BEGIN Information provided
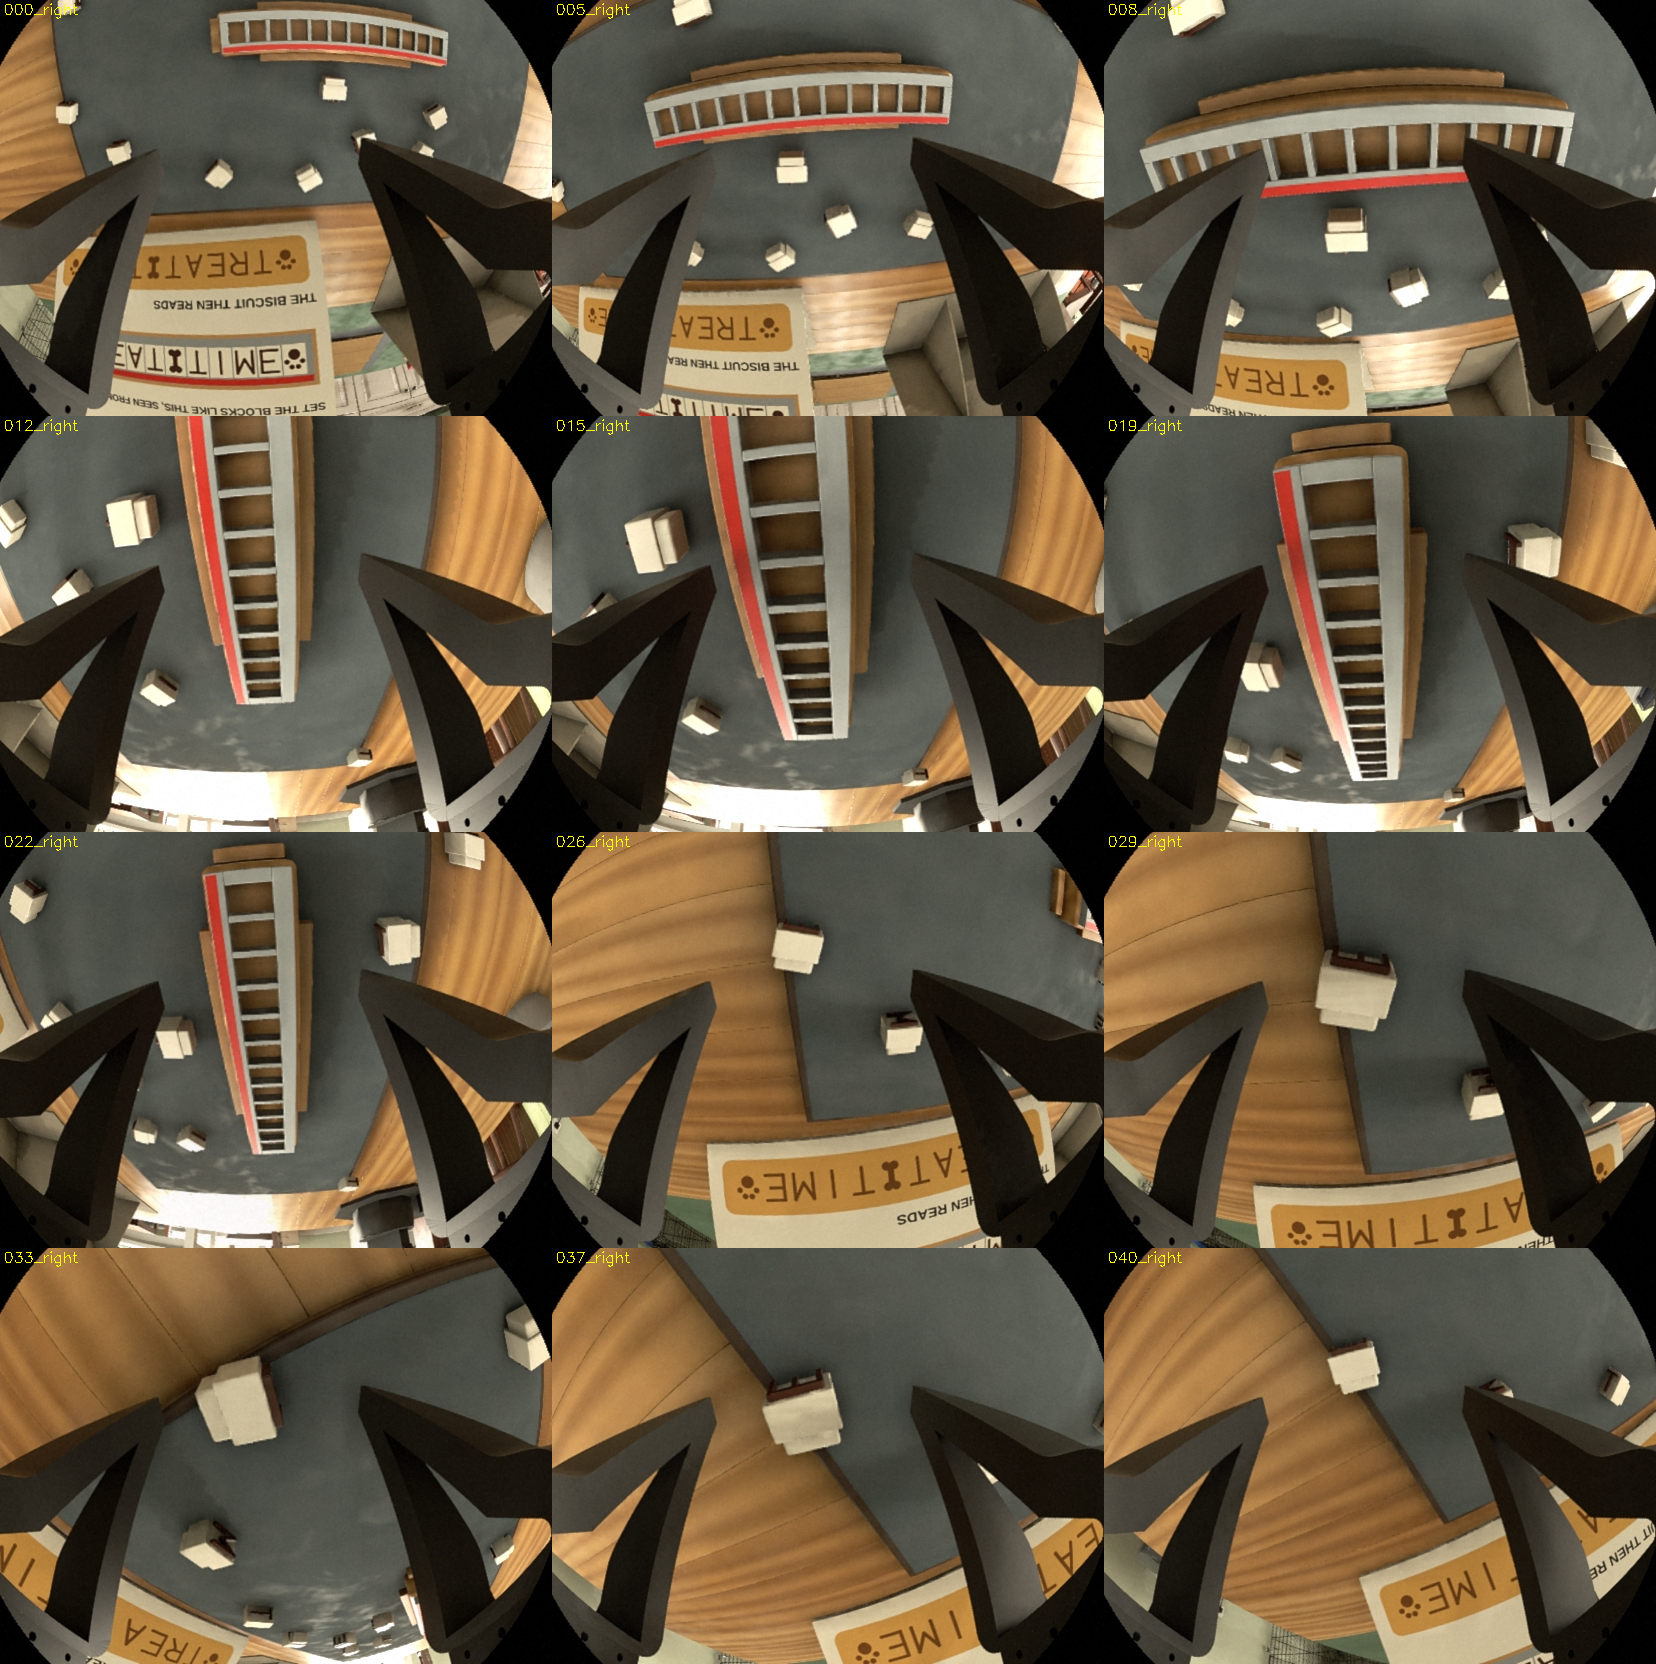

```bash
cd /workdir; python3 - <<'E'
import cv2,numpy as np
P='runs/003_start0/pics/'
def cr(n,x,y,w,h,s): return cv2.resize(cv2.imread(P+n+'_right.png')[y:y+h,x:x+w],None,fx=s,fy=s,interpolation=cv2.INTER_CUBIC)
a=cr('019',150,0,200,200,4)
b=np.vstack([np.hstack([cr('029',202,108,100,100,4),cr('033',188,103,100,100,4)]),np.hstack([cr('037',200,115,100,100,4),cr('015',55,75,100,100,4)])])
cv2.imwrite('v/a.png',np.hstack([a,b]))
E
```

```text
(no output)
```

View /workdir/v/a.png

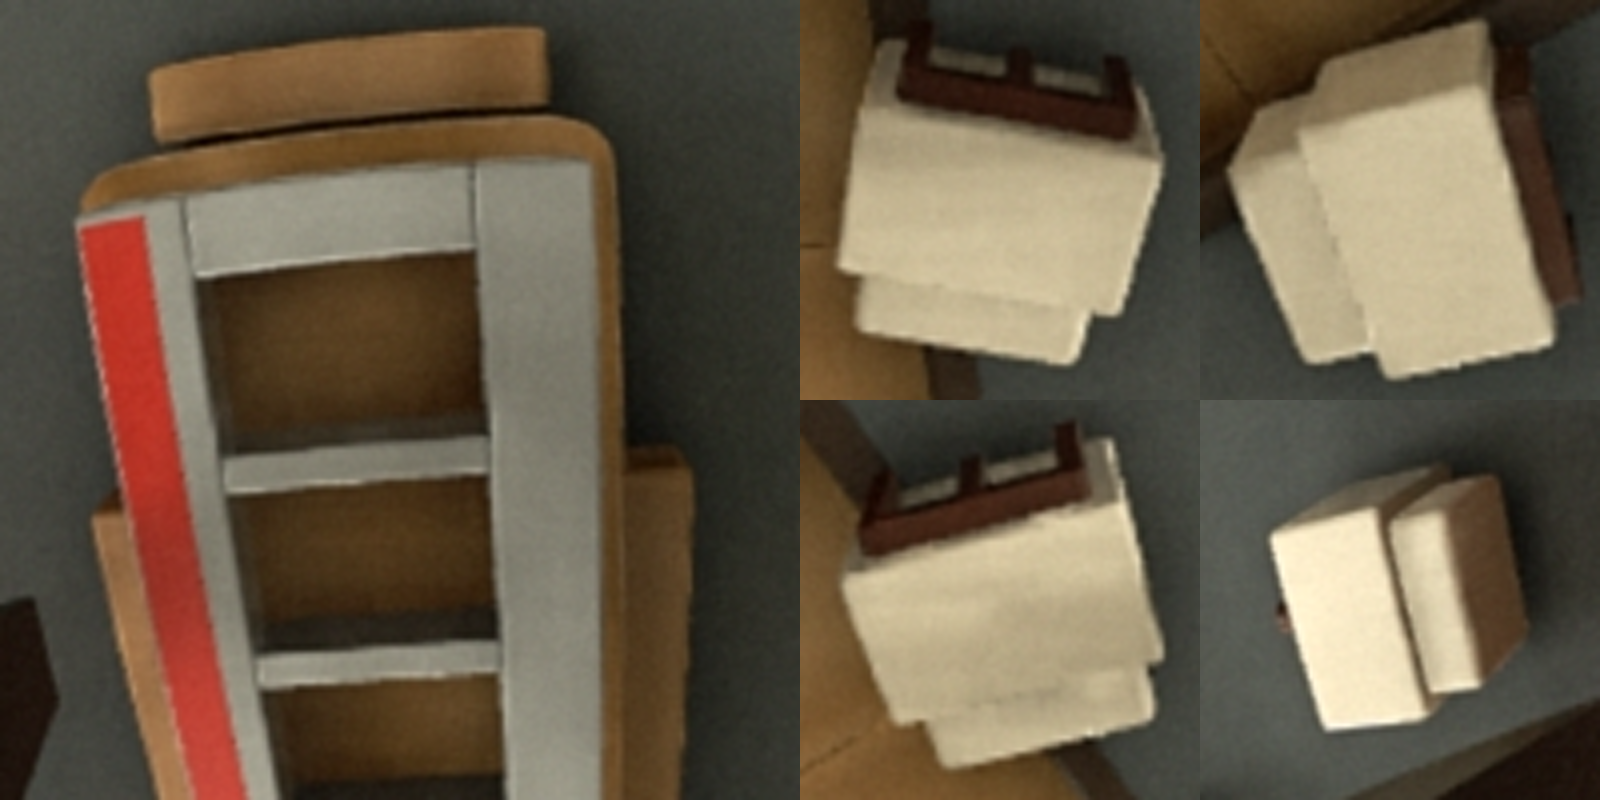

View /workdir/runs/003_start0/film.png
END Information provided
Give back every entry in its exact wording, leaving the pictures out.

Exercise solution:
```bash
cd /workdir; python3 - <<'E'
import cv2,numpy as np
P='runs/003_start0/pics/'
def cr(n,x,y,w,h,s): return cv2.resize(cv2.imread(P+n+'_right.png')[y:y+h,x:x+w],None,fx=s,fy=s,interpolation=cv2.INTER_CUBIC)
a=cr('019',150,0,200,200,4)
b=np.vstack([np.hstack([cr('029',202,108,100,100,4),cr('033',188,103,100,100,4)]),np.hstack([cr('037',200,115,100,100,4),cr('015',55,75,100,100,4)])])
cv2.imwrite('v/a.png',np.hstack([a,b]))
E
```

```text
(no output)
```

View /workdir/v/a.png


View /workdir/runs/003_start0/film.png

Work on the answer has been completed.